Researchers look for people who fit a certain description, called eligibility criteria. Some examples of these criteria are a person's general health condition or prior treatments.

Eligibility Criteria

Ages Eligible for Study

25 years to 55 years (Adult)

Accepts Healthy Volunteers

No

Genders Eligible for Study

All

Description

Inclusion Criteria:

  • Be between 25 years old and 55 years old
  • Smoke a minimum number of cigarettes per day
  • Indicate motivation to quit smoking

Exclusion Criteria:

  • Current or history of medical or psychiatric conditions that could interfere with measures being studied or that could be affected by the study medication
  • Use of medication that could interfere with measures to be studied or that could be expected to interact with levomilnacipran
  • Are pregnant or breast feeding

The investigators will evaluate if there are other reasons why someone may not be eligible to participate

Study Plan

This section provides details of the study plan, including how the study is designed and what the study is measuring.

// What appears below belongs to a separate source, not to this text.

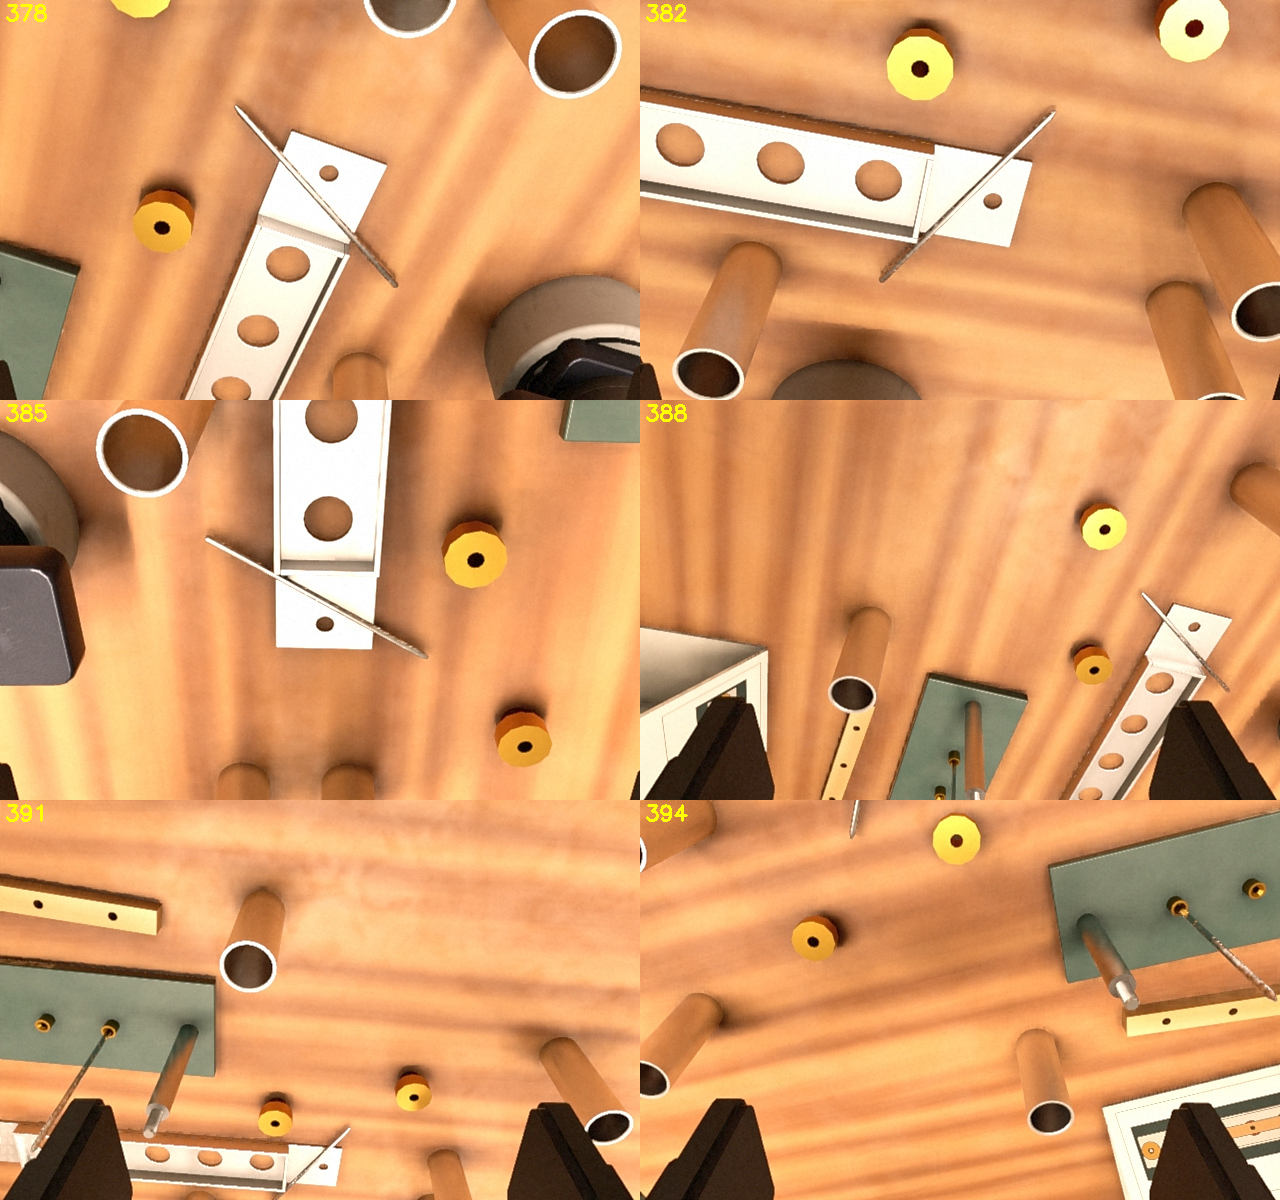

How is the study designed?

Design Details

  • Primary Purpose: Other
  • Allocation: Randomized
  • Interventional Model: Crossover Assignment
  • Masking: Triple

Arms and Interventions

Participant Group / Arm
Intervention / Treatment
Experimental: Levomilnacipran
In the first three week period levomilnacipran is evaluated whereas in the second three week period placebo is evaluated
Other Names:
  • Fetzima
Experimental: Placebo
In the first three week period placebo is evaluated whereas in the second three week period levomilnacipran is evaluated
Other Names:
  • Fetzima

What is the study measuring?

Primary Outcome Measures

Outcome Measure
Measure Description
Time Frame
Percent of Days of Confirmed Abstinence (Out of 5 Maximum)
Time Frame: 5 days
Subjects will be asked to abstain for five consecutive days during the third week of each intervention period with the percentage of confirmed abstinence days being the primary outcome measure
5 days

Collaborators and Investigators

This is where you will find people and organizations involved with this study.

Investigators

  • Principal Investigator: Michael Kotlyar, PharmD, University of Minnesota

Study record dates

These dates track the progress of study record and summary results submissions to ClinicalTrials.gov. Study records and reported results are reviewed by the National Library of Medicine (NLM) to make sure they meet specific quality control standards before being posted on the public website.

Study Major Dates

Study Start

January 1, 2015

Primary Completion (Actual)

May 1, 2017

Study Completion (Actual)

May 1, 2017

Study Registration Dates

First Submitted

October 9, 2014

First Submitted That Met QC Criteria

October 9, 2014

First Posted (Estimate)

October 15, 2014

Study Record Updates

Last Update Posted (Actual)

April 22, 2022

Last Update Submitted That Met QC Criteria

March 28, 2022

Last Verified

March 1, 2022

More Information

This information was retrieved directly from the website clinicaltrials.gov without any changes. If you have any requests to change, remove or update your study details, please contact register@clinicaltrials.gov. As soon as a change is implemented on clinicaltrials.gov, this will be updated automatically on our website as well.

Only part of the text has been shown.